United States District Court, W.D. Kentucky, Paducah

August 1, 2019




         Plaintiff Marquita Askew filed the instant pro se action proceeding in forma pauperis. This matter is now before the Court on initial review of the complaint pursuant to 28 U.S.C. § 1915(e) and McGore v. Wrigglesworth, 114 F.3d 601 (6th Cir. 1997), overruled on other grounds by Jones v. Bock, 549 U.S. 199 (2007). Upon initial screening of the complaint, the Court will dismiss one Defendant and allow Plaintiff's claim against another Defendant to proceed.


         Plaintiff filed the complaint on the Court-approved complaint form for filing a civil case.[1]She sues Matthew Wentworth, a detective with Paducah Police Department; and James Arndt, the Paducah City Manager. She indicates that she is suing Defendant Wentworth in his individual and official capacity and suing Defendant Arndt in his official capacity only. On the form, Plaintiff states that the Fourth Amendment is the basis for federal question jurisdiction.

         Plaintiff states that on April 17, 2018, at her residence, Defendant Wentworth “knowingly and willing lead a task force consisting of a Federal ATF Agent, Kentucky State Trooper and Paducah Police Officers on to my property with a six (6) day old search warrant that was not even in my name.” She reports that non-Defendant Detective Beau Green read her a search warrant for her property that did not have her name on it. She asserts that law enforcement officers “removed my two-year old son from his residence when they had no right to do so.” Plaintiff states that non-Defendant police officers “knowingly and willing told a fellow Police Officer not to let me in my residence yet while he put a mirror back together on my wall[]” and “knowingly and willingly cut the digital cable wire on the back of my residence.” She also reports that police officers refused to let her eight year-old daughter into her residence “causing her to urinate on herself.” She also states an officer “recorded me calling one of my clients to give them a heads up that when they come to my residence, they will see lots of law enforcement officers.” Plaintiff maintains that due to “the Paducah Police Department and other law enforcement officers on my property. I have had a loss in revenue and clients to my home business.”

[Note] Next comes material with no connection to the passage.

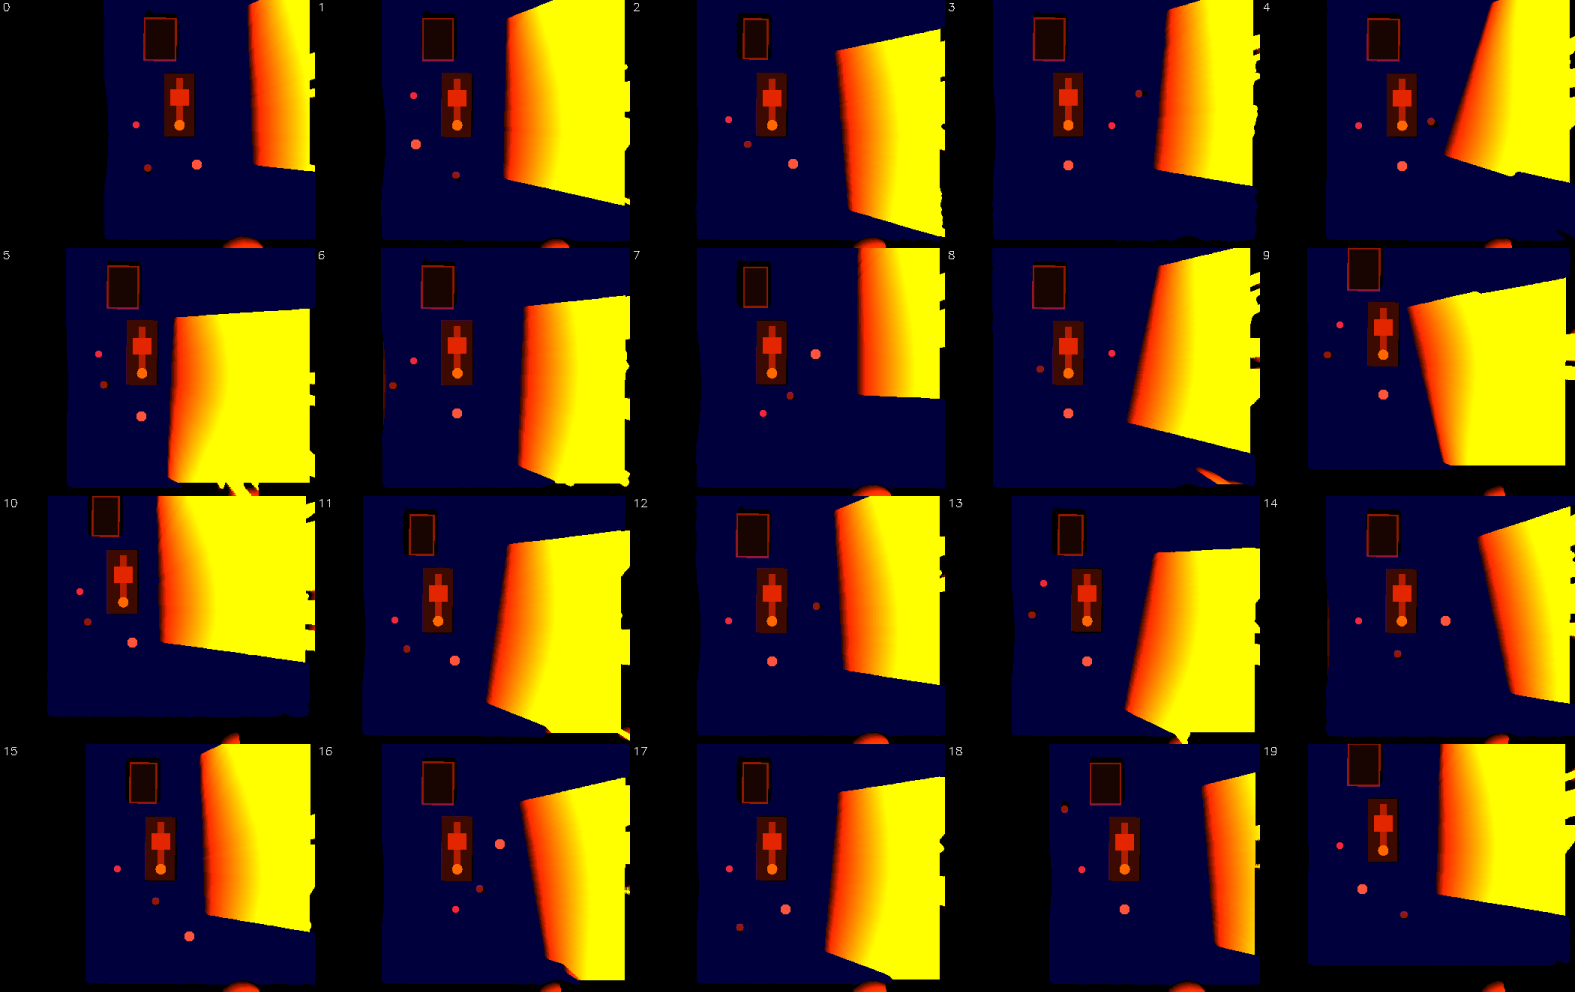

         Plaintiff states that on April 11, 2018, Defendant Wentworth contacted the power company which told him that Plaintiff “has had power at this residence since October 2013.” She reports that on April 26, 2018, Defendant Wentworth testified in a McCracken Circuit Court case that he did not know who owned Plaintiff's residence. She further states that on December 14, 2018, Defendant Wentworth testified in court that “he spoke with the Commonwealth Attorney about executing a six-day old stale search warrant.” Plaintiff states that on April 11, 2018, a McCracken County judge issued a search warrant for her residence which stated that “you are commanded to make immediate search of the premises.”

         With regard to Defendant Arndt, Plaintiff quotes from “Sec.2-93-City Manager” as stating as follows:

(a) Duties of the office, and shall also include but not limited to:
2. The removal of subordinate employees and officers of the city.
7. Supervising all departments of city government and conduct of all city officers and employees under the city manager's jurisdiction and requiring each department to make reports to the manager as required by ordinance or as the manager deems desirable.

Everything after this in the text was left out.